Писатель нашего будущего
(братья Стругацкие)
28 августа 2015 года исполнилось бы 90 лет Аркадию Стругацкому. Его не стало 12 октября 1991 года, и тогда же прекратил существование и писатель братья Стругацкие. Борис пережил старшего брата более чем на двадцать лет (1933–2012), без пафоса, тихо, но твердо и внятно обозначая присутствие Стругацких в нашей жизни, однако никогда ничего от общего имени не публикуя. Они, немногие из писателей-современников, обладали абсолютным нравственным авторитетом, хотя за пределы литературного творчества практически никогда не выходили.
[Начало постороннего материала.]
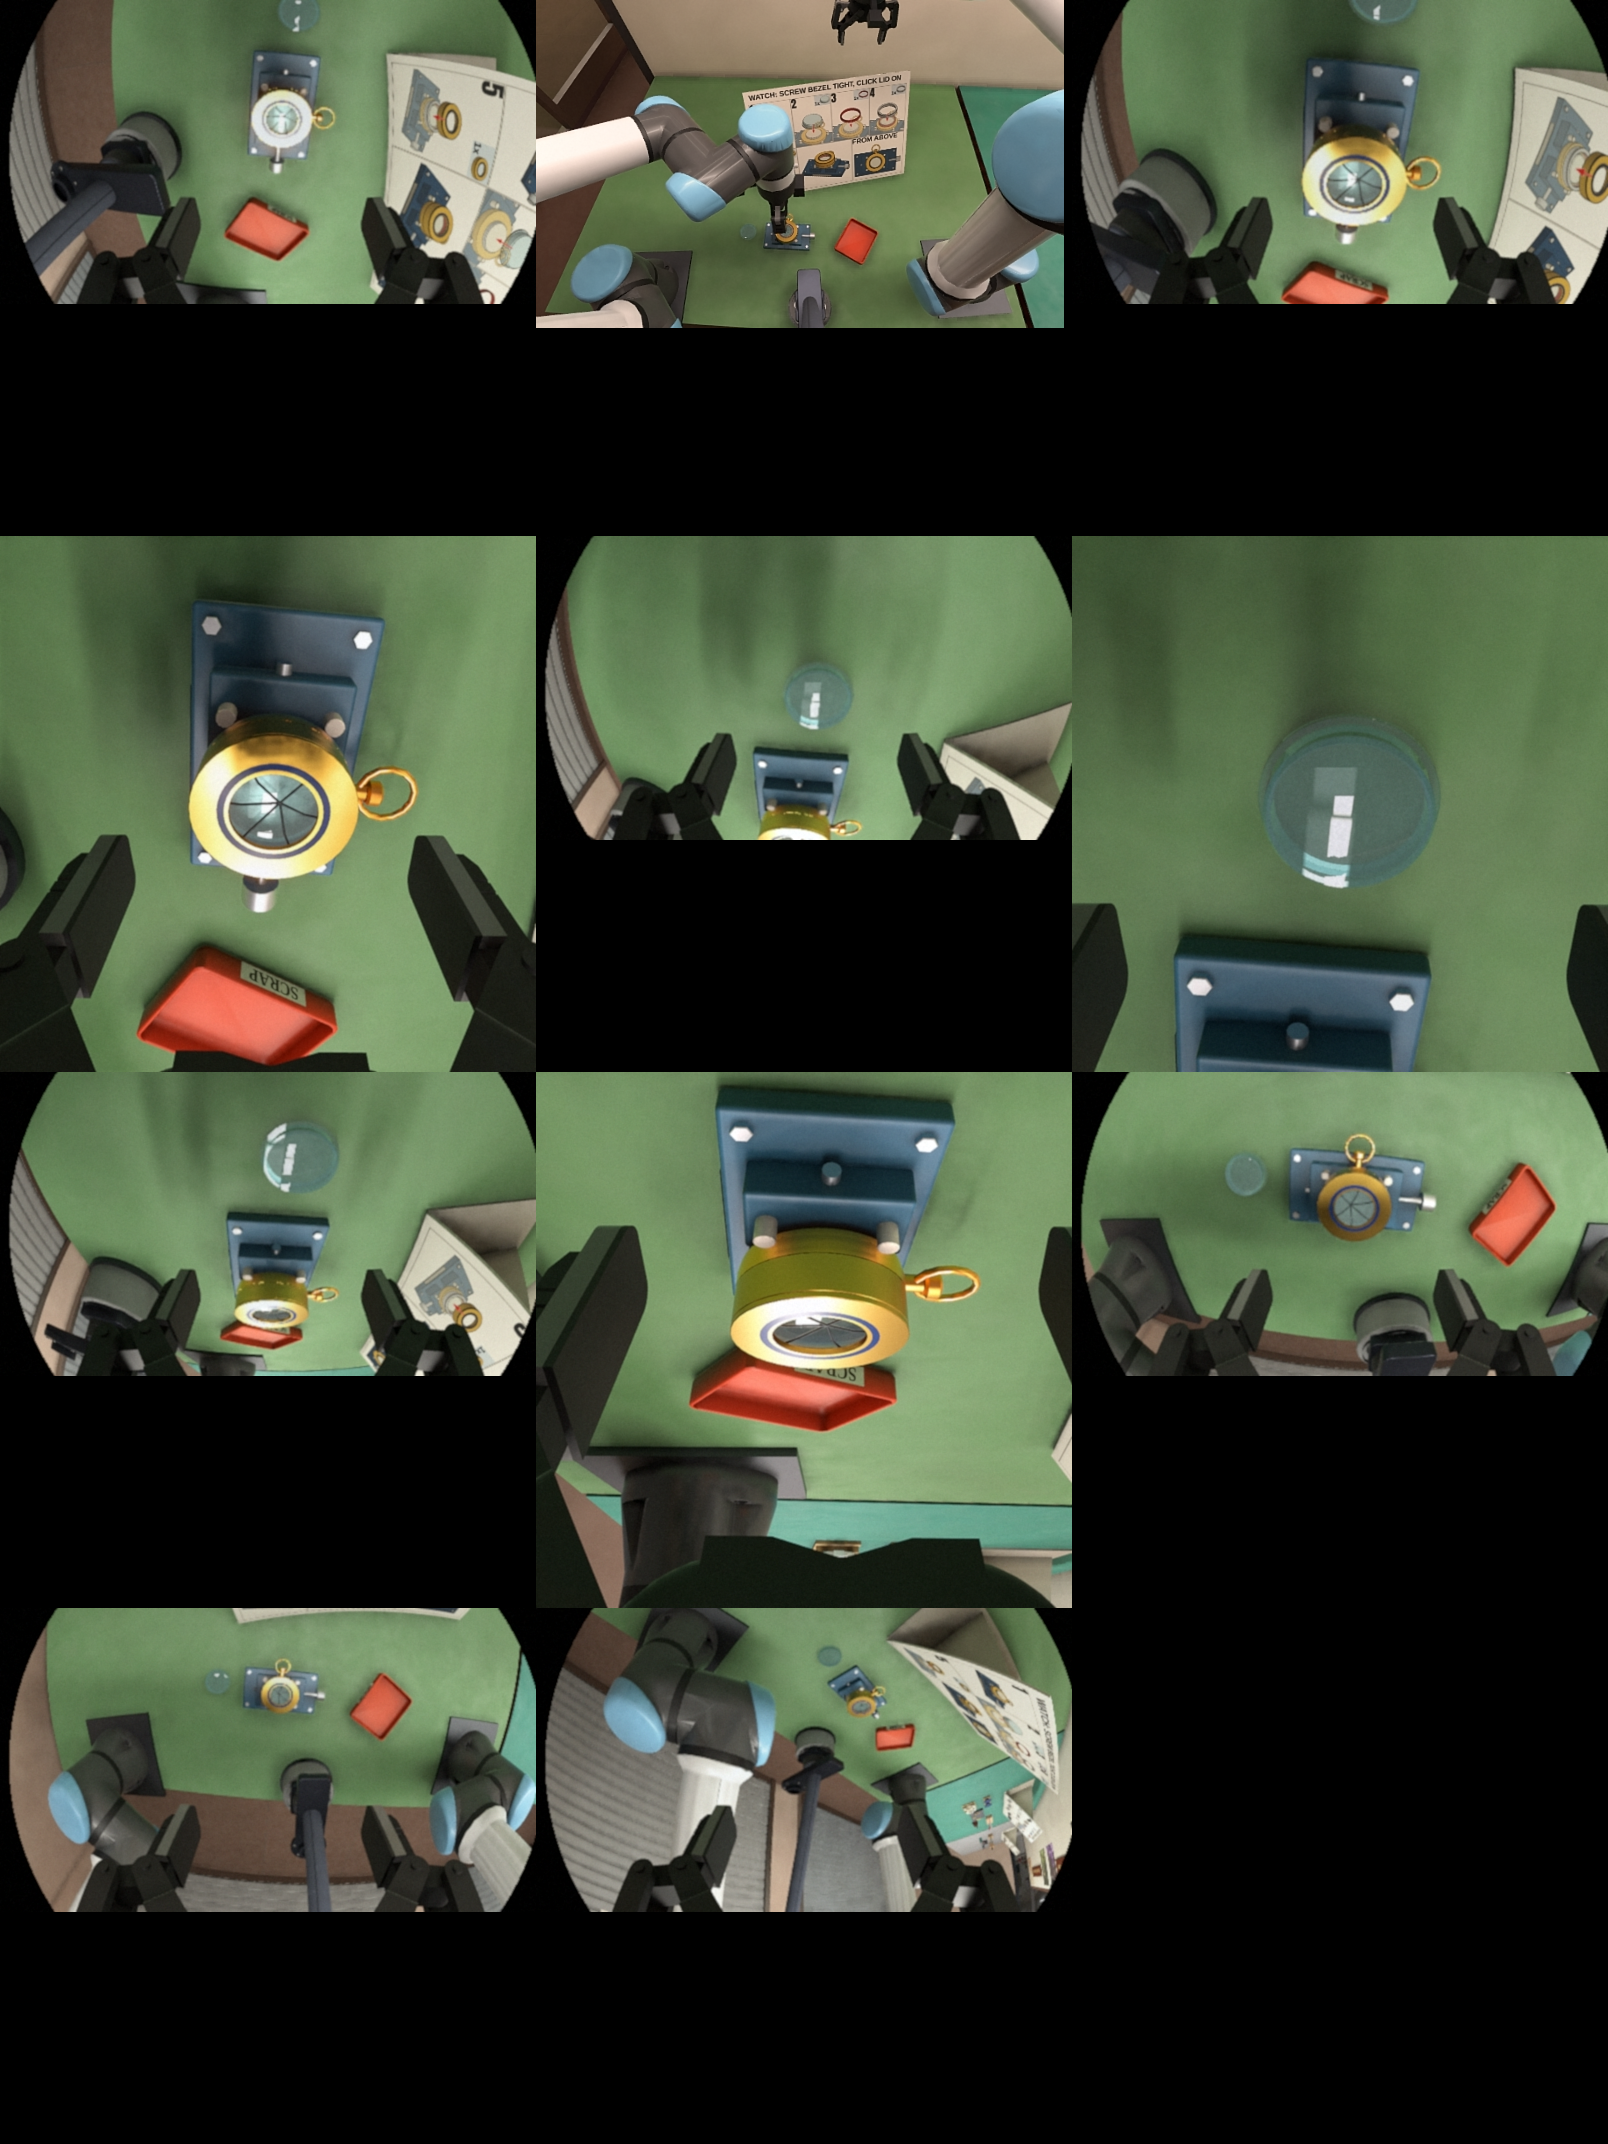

Прекращение творческого пути писателя братья Стругацкие было закономерно и симптоматично. Все, о чем они писали, дышало и жило жизнью 1960-1980-х годов. Просто делалось это иначе, чем в «большой» литературе. Писатель братья Стругацкие для отечественной культуры второй половины XX века важнее и более, чем писатель. Это культовая фигура – таковой они остаются и теперь, в новых форматах (фан-клубы, фановские издания, фанфикшэн, компьютерные игры по мотивам произведений).
Художник становится культовой фигурой, когда обнаруживает способность материализовать своим творчеством время, сгущать его, придавать ему плоть, форму, объем, максимально концентрировать его интенции. Так, например, Б. Окуджава – культовая фигура 1960-х («возьмемся за руки, друзья»), В. Высоцкий – 1970-х («лягу на дно как подводная лодка, чтоб не могли запеленговать»). Этот особый дар, присущ он и Стругацким. Но есть и своя особенность: они – фантасты.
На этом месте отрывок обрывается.